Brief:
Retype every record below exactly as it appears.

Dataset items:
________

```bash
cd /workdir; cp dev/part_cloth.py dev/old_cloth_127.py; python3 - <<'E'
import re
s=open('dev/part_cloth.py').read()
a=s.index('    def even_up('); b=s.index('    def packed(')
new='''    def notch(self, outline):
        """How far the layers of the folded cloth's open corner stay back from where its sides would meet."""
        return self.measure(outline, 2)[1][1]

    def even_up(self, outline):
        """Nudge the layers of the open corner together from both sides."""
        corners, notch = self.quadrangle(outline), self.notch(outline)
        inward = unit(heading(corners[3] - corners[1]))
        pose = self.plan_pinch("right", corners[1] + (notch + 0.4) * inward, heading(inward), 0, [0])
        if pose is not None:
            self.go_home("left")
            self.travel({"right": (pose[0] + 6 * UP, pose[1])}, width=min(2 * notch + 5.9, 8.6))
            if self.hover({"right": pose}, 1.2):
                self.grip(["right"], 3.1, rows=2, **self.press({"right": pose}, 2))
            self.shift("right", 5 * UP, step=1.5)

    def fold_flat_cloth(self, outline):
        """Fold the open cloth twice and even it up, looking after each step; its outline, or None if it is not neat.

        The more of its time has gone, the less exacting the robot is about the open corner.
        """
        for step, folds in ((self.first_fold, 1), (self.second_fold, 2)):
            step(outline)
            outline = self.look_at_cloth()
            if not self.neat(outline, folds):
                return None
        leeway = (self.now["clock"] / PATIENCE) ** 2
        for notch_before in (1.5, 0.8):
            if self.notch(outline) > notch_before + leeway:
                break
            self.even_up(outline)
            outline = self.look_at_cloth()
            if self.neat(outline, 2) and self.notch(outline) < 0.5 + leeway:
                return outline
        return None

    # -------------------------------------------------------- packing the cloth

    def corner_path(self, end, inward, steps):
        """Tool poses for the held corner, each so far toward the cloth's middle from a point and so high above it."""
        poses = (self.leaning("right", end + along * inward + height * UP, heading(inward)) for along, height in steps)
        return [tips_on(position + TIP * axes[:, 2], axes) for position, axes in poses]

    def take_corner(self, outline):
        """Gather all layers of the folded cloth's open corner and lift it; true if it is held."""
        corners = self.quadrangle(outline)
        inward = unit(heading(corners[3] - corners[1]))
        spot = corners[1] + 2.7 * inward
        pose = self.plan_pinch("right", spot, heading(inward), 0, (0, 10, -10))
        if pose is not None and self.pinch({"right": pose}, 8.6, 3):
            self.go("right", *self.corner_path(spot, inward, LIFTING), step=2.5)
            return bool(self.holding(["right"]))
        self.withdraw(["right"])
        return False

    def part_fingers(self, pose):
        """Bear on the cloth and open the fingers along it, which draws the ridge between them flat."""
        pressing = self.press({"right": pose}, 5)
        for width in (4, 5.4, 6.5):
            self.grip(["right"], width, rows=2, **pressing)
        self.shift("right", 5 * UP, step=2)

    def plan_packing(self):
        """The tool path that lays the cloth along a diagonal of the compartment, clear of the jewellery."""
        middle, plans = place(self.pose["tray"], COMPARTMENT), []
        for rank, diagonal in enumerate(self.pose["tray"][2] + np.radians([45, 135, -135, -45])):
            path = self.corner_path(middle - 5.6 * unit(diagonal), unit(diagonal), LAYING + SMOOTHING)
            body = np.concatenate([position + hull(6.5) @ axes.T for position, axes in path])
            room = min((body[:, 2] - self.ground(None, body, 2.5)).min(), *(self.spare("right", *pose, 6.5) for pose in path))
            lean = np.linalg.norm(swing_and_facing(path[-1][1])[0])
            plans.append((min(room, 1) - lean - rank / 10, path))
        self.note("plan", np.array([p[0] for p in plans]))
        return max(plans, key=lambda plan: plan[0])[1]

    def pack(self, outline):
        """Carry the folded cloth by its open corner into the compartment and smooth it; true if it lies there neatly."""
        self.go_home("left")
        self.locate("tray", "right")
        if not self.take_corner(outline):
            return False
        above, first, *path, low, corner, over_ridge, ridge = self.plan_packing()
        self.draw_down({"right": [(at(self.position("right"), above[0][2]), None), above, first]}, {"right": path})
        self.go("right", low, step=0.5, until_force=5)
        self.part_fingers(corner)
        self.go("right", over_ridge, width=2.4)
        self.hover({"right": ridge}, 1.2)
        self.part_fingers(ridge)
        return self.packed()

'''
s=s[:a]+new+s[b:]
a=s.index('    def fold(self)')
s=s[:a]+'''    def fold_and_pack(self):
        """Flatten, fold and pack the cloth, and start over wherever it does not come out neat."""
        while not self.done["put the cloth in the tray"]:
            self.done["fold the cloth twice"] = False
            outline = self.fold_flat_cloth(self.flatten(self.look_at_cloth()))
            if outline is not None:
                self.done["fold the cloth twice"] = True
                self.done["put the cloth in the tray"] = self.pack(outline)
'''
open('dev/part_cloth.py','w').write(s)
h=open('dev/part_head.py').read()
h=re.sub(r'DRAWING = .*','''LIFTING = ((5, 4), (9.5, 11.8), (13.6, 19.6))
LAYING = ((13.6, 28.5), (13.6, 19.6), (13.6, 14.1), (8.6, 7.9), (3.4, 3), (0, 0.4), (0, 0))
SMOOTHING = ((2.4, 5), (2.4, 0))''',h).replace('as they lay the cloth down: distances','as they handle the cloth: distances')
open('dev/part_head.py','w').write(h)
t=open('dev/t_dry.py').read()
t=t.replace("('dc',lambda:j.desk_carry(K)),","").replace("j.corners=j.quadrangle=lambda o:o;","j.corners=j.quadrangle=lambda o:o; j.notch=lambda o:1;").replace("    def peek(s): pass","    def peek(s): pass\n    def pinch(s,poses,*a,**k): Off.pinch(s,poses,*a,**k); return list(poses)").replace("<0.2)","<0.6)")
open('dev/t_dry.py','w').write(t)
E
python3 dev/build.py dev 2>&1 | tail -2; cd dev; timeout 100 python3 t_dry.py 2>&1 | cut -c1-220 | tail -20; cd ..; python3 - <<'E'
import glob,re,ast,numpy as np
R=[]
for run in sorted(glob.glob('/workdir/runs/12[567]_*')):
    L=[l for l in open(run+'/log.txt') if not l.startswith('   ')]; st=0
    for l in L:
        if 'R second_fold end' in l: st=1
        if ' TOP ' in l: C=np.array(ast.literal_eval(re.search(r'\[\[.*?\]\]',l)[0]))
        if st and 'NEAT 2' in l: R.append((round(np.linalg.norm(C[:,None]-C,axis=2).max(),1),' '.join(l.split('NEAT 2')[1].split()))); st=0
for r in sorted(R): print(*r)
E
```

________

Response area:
```bash
cd /workdir; cp dev/part_cloth.py dev/old_cloth_127.py; python3 - <<'E'
import re
s=open('dev/part_cloth.py').read()
a=s.index('    def even_up('); b=s.index('    def packed(')
new='''    def notch(self, outline):
        """How far the layers of the folded cloth's open corner stay back from where its sides would meet."""
        return self.measure(outline, 2)[1][1]

    def even_up(self, outline):
        """Nudge the layers of the open corner together from both sides."""
        corners, notch = self.quadrangle(outline), self.notch(outline)
        inward = unit(heading(corners[3] - corners[1]))
        pose = self.plan_pinch("right", corners[1] + (notch + 0.4) * inward, heading(inward), 0, [0])
        if pose is not None:
            self.go_home("left")
            self.travel({"right": (pose[0] + 6 * UP, pose[1])}, width=min(2 * notch + 5.9, 8.6))
            if self.hover({"right": pose}, 1.2):
                self.grip(["right"], 3.1, rows=2, **self.press({"right": pose}, 2))
            self.shift("right", 5 * UP, step=1.5)

    def fold_flat_cloth(self, outline):
        """Fold the open cloth twice and even it up, looking after each step; its outline, or None if it is not neat.

        The more of its time has gone, the less exacting the robot is about the open corner.
        """
        for step, folds in ((self.first_fold, 1), (self.second_fold, 2)):
            step(outline)
            outline = self.look_at_cloth()
            if not self.neat(outline, folds):
                return None
        leeway = (self.now["clock"] / PATIENCE) ** 2
        for notch_before in (1.5, 0.8):
            if self.notch(outline) > notch_before + leeway:
                break
            self.even_up(outline)
            outline = self.look_at_cloth()
            if self.neat(outline, 2) and self.notch(outline) < 0.5 + leeway:
                return outline
        return None

    # -------------------------------------------------------- packing the cloth

    def corner_path(self, end, inward, steps):
        """Tool poses for the held corner, each so far toward the cloth's middle from a point and so high above it."""
        poses = (self.leaning("right", end + along * inward + height * UP, heading(inward)) for along, height in steps)
        return [tips_on(position + TIP * axes[:, 2], axes) for position, axes in poses]

    def take_corner(self, outline):
        """Gather all layers of the folded cloth's open corner and lift it; true if it is held."""
        corners = self.quadrangle(outline)
        inward = unit(heading(corners[3] - corners[1]))
        spot = corners[1] + 2.7 * inward
        pose = self.plan_pinch("right", spot, heading(inward), 0, (0, 10, -10))
        if pose is not None and self.pinch({"right": pose}, 8.6, 3):
            self.go("right", *self.corner_path(spot, inward, LIFTING), step=2.5)
            return bool(self.holding(["right"]))
        self.withdraw(["right"])
        return False

    def part_fingers(self, pose):
        """Bear on the cloth and open the fingers along it, which draws the ridge between them flat."""
        pressing = self.press({"right": pose}, 5)
        for width in (4, 5.4, 6.5):
            self.grip(["right"], width, rows=2, **pressing)
        self.shift("right", 5 * UP, step=2)

    def plan_packing(self):
        """The tool path that lays the cloth along a diagonal of the compartment, clear of the jewellery."""
        middle, plans = place(self.pose["tray"], COMPARTMENT), []
        for rank, diagonal in enumerate(self.pose["tray"][2] + np.radians([45, 135, -135, -45])):
            path = self.corner_path(middle - 5.6 * unit(diagonal), unit(diagonal), LAYING + SMOOTHING)
            body = np.concatenate([position + hull(6.5) @ axes.T for position, axes in path])
            room = min((body[:, 2] - self.ground(None, body, 2.5)).min(), *(self.spare("right", *pose, 6.5) for pose in path))
            lean = np.linalg.norm(swing_and_facing(path[-1][1])[0])
            plans.append((min(room, 1) - lean - rank / 10, path))
        self.note("plan", np.array([p[0] for p in plans]))
        return max(plans, key=lambda plan: plan[0])[1]

    def pack(self, outline):
        """Carry the folded cloth by its open corner into the compartment and smooth it; true if it lies there neatly."""
        self.go_home("left")
        self.locate("tray", "right")
        if not self.take_corner(outline):
            return False
        above, first, *path, low, corner, over_ridge, ridge = self.plan_packing()
        self.draw_down({"right": [(at(self.position("right"), above[0][2]), None), above, first]}, {"right": path})
        self.go("right", low, step=0.5, until_force=5)
        self.part_fingers(corner)
        self.go("right", over_ridge, width=2.4)
        self.hover({"right": ridge}, 1.2)
        self.part_fingers(ridge)
        return self.packed()

'''
s=s[:a]+new+s[b:]
a=s.index('    def fold(self)')
s=s[:a]+'''    def fold_and_pack(self):
        """Flatten, fold and pack the cloth, and start over wherever it does not come out neat."""
        while not self.done["put the cloth in the tray"]:
            self.done["fold the cloth twice"] = False
            outline = self.fold_flat_cloth(self.flatten(self.look_at_cloth()))
            if outline is not None:
                self.done["fold the cloth twice"] = True
                self.done["put the cloth in the tray"] = self.pack(outline)
'''
open('dev/part_cloth.py','w').write(s)
h=open('dev/part_head.py').read()
h=re.sub(r'DRAWING = .*','''LIFTING = ((5, 4), (9.5, 11.8), (13.6, 19.6))
LAYING = ((13.6, 28.5), (13.6, 19.6), (13.6, 14.1), (8.6, 7.9), (3.4, 3), (0, 0.4), (0, 0))
SMOOTHING = ((2.4, 5), (2.4, 0))''',h).replace('as they lay the cloth down: distances','as they handle the cloth: distances')
open('dev/part_head.py','w').write(h)
t=open('dev/t_dry.py').read()
t=t.replace("('dc',lambda:j.desk_carry(K)),","").replace("j.corners=j.quadrangle=lambda o:o;","j.corners=j.quadrangle=lambda o:o; j.notch=lambda o:1;").replace("    def peek(s): pass","    def peek(s): pass\n    def pinch(s,poses,*a,**k): Off.pinch(s,poses,*a,**k); return list(poses)").replace("<0.2)","<0.6)")
open('dev/t_dry.py','w').write(t)
E
python3 dev/build.py dev 2>&1 | tail -2; cd dev; timeout 100 python3 t_dry.py 2>&1 | cut -c1-220 | tail -20; cd ..; python3 - <<'E'
import glob,re,ast,numpy as np
R=[]
for run in sorted(glob.glob('/workdir/runs/12[567]_*')):
    L=[l for l in open(run+'/log.txt') if not l.startswith('   ')]; st=0
    for l in L:
        if 'R second_fold end' in l: st=1
        if ' TOP ' in l: C=np.array(ast.literal_eval(re.search(r'\[\[.*?\]\]',l)[0]))
        if st and 'NEAT 2' in l: R.append((round(np.linalg.norm(C[:,None]-C,axis=2).max(),1),' '.join(l.split('NEAT 2')[1].split()))); st=0
for r in sorted(R): print(*r)
E
```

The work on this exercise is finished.